Abstract Introduction Article 20 of the European Tobacco Products Directive (EU-TPD) specifies that e-liquids should not contain nicotine in excess of 20 mg/mL, thus many vapers may be compelled to switch to lower concentrations and in so doing, may engage in more intensive puffing. This study aimed to establish whether more intensive puffing produces higher levels of carbonyl compounds in e-cigarette aerosols. Methods Using the HPLC-UV diode array method, four carbonyl compounds (formaldehyde, acetaldehyde, acetone, and acrolein) were measured in liquids and aerosols from nicotine solutions of 24 and 6 mg/mL. Aerosols were generated using a smoking machine configured to replicate puffing topography data previously obtained from 12 experienced e-cigarette users.

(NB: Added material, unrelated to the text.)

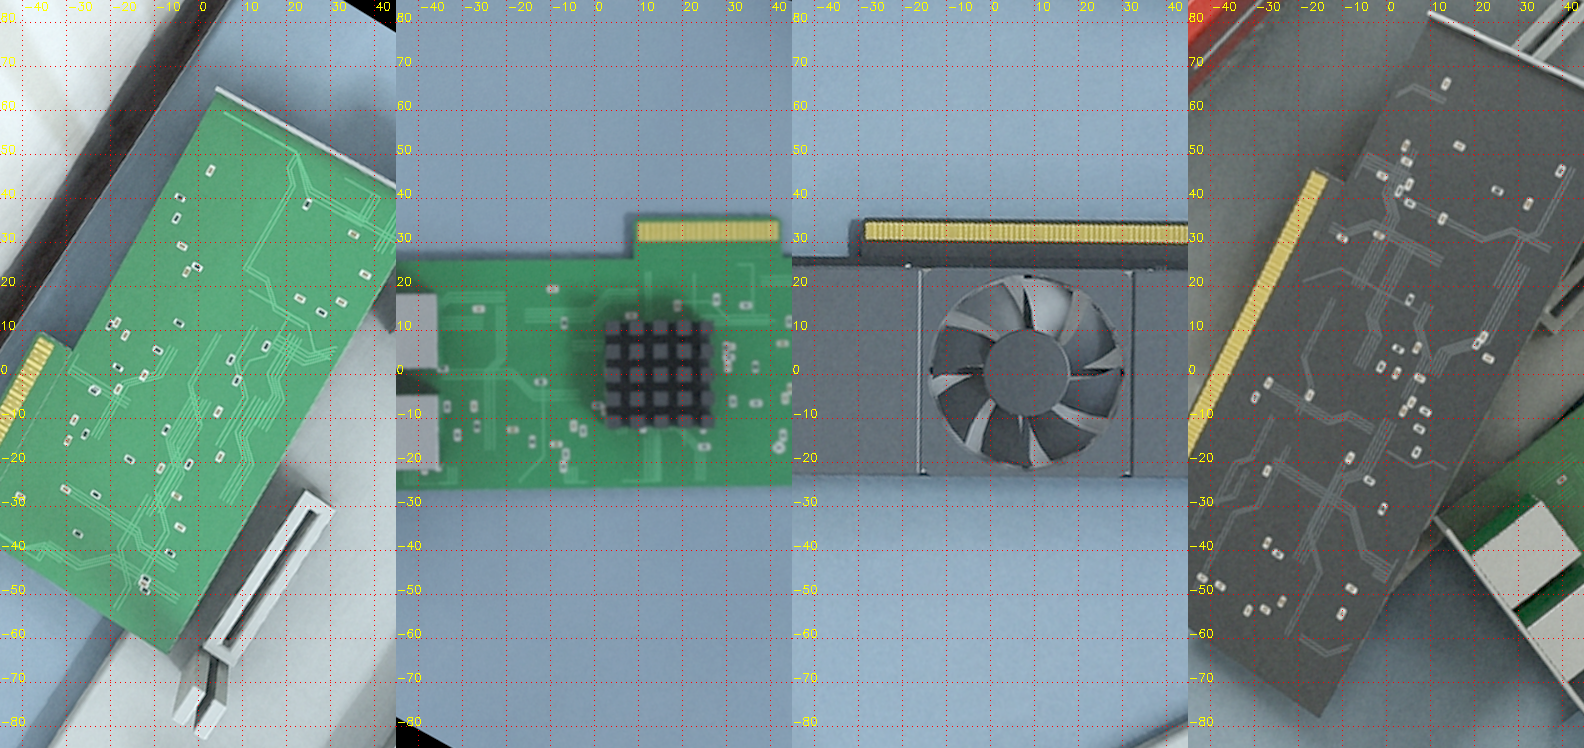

Results Carbonyl levels in aerosols from the puffing regimen of 6 mg/mL were significantly higher (p < .05 using independent samples t tests) compared with those of 24 mg/mL nicotine. For the 6 and 24 mg/mL nicotine aerosols respectively, means ± SD for formaldehyde levels were 3.41 ± 0.94, and 1.49 ± 0.30 µg per hour (µg/h) of e-cigarette use. Means ± SD for acetaldehyde levels were 2.17 ± 0.36 and 1.04 ± 0.13 µg/h. Means ± SD for acetone levels were 0.73 ± 0.20 and 0.28 ± 0.14 µg/h. Acrolein was not detected. Conclusions Higher levels of carbonyls associated with more intensive puffing suggest that vapers switching to lower nicotine concentrations (either due to the EU-TPD implementation or personal choice), may increase their exposure to these compounds. Based on real human puffing topography data, this study suggests that limiting nicotine concentrations to 20 mg/mL may not result in the desired harm minimalization effect. Implications More intensive puffing regimens associated with the use of low nicotine concentration e-liquids can lead to higher levels of carbonyl generation in the aerosol. Although in need of replication in a larger sample outside a laboratory, this study provides pragmatic empirical data on the potential risks of compensatory puffing behaviors in vapers, and can help to inform future regulatory decisions on nicotine e-liquid concentrations. The cap on nicotine concentration at 20 mg/mL set by the EU-TPD may therefore have the unintended consequence of encouraging use of lower nicotine concentration e-liquid, in turn increasing exposure to carbonyl compounds through compensatory puffing.